Under the juniper tree

 A couple days have passed, my body is still hurt from therapy, the victory got deluted into the issues of daily life chores, and here I am, sitting still, waiting for the still small voice to come and get me on May 15th.

I've been feeling good for the past few days, at peace, going to guitar lessons, attending clients, getting the bull by the horns regarding the phd, but still, I was feeling empty. I am going to live out of my parent's house soon, I have good working prospects, a receeding illnes, a loving wife and an small but kindhearted group of friends alongside a choir where I feel like I belong. The why am I feeling down all of sudden?

I think it's due to expectations and reality not being enough; not having enough stability, potential clients who bother me and make me work to later flee away when the budget fee comes in, an illness that is still giving me some war, a life I didn't chose fully. I feel lost, surrounded by a world I do not belong to, worried about meaning and beauty while content, and specially music are becoming AI-generated slope at a flabbergasting rate to increase profit, where people do not want to belong nor to have roots. 

Still, this entry won't be me complaining and playing the victim (entirely).

This situation, to feel down after a great feat such as finally figuring out most if not all the issues my body had and getting a potential date for full healing, this great victory, made me understand Elijah's suicidal cry even more.
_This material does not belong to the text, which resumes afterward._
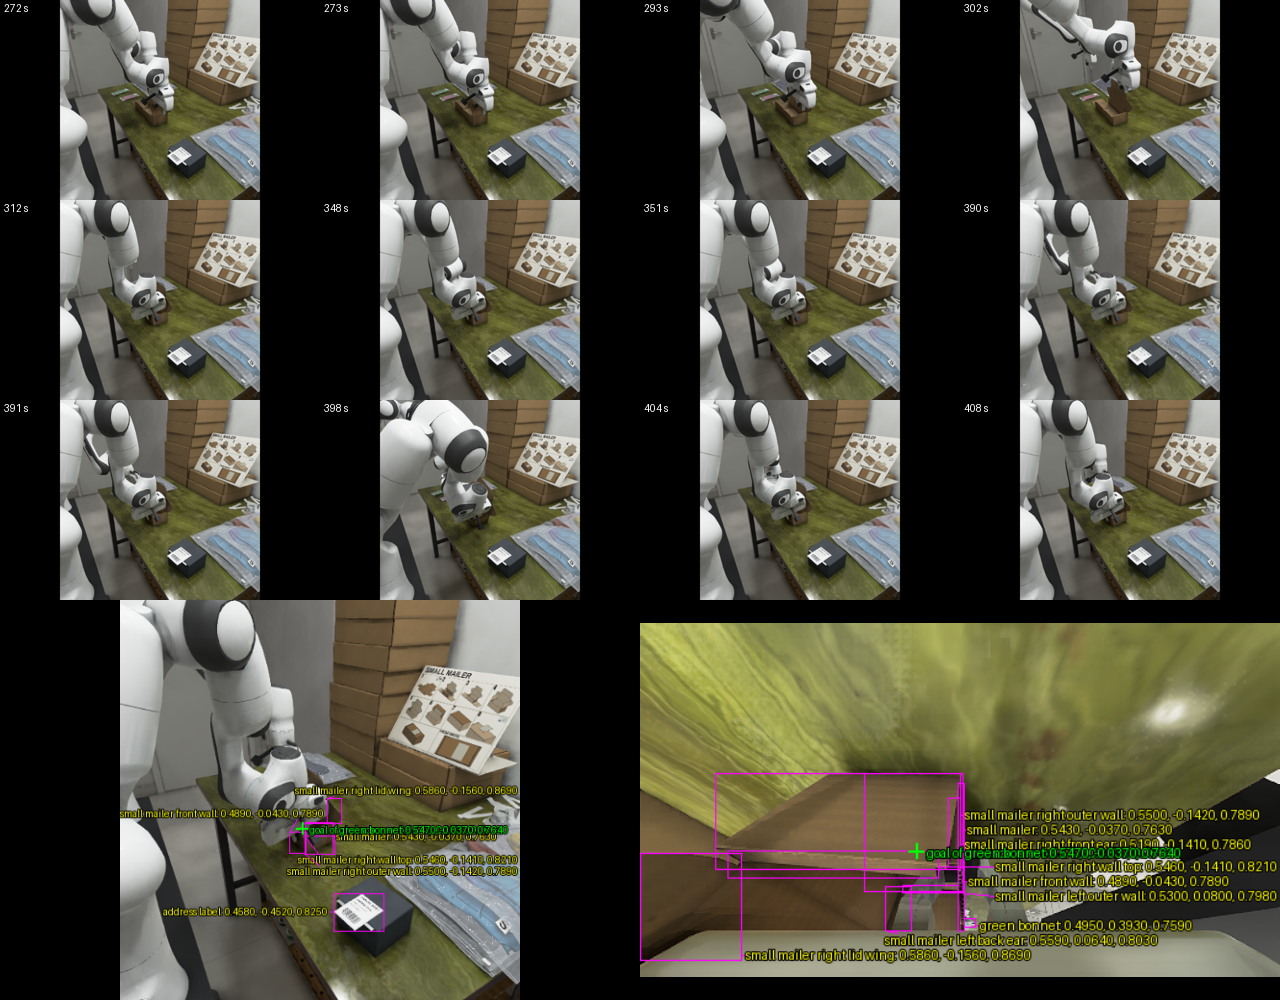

Until now I've been working and struggling against SEO, an unchosen career path, illness, getting to jump into the void unknowing about the spanish legal system in practice without anyone to really support me until I get confident enough, etc, and after finally this pivotal event happened, I felt the strain and tiredness I have been accumulating during all these years. I know this is how life is, that no one is going to give me anything if I do not join a political party, bow to someone or join the freemasonry, and still, it's hard, it's mostly unfair, and specially when it comes to the law firm, it feels like playing a casino; each month I depend on the algorithm to show me to people, to clients to magically come and trust me, and that, for now, doesn't happen as often as I'd like. I am prepared, I am way above the average when it comes to capabily and raw knowledge, and still it doesn't matter, and it feels humiliating.

The ordinary after the extraordinary can also be punishment; an act of grounding, of accepting reality, of joy to be converted into a remembrance as soon as something new arrives and the fear and uncertainty towards future and the remembrance of the old days kicks in.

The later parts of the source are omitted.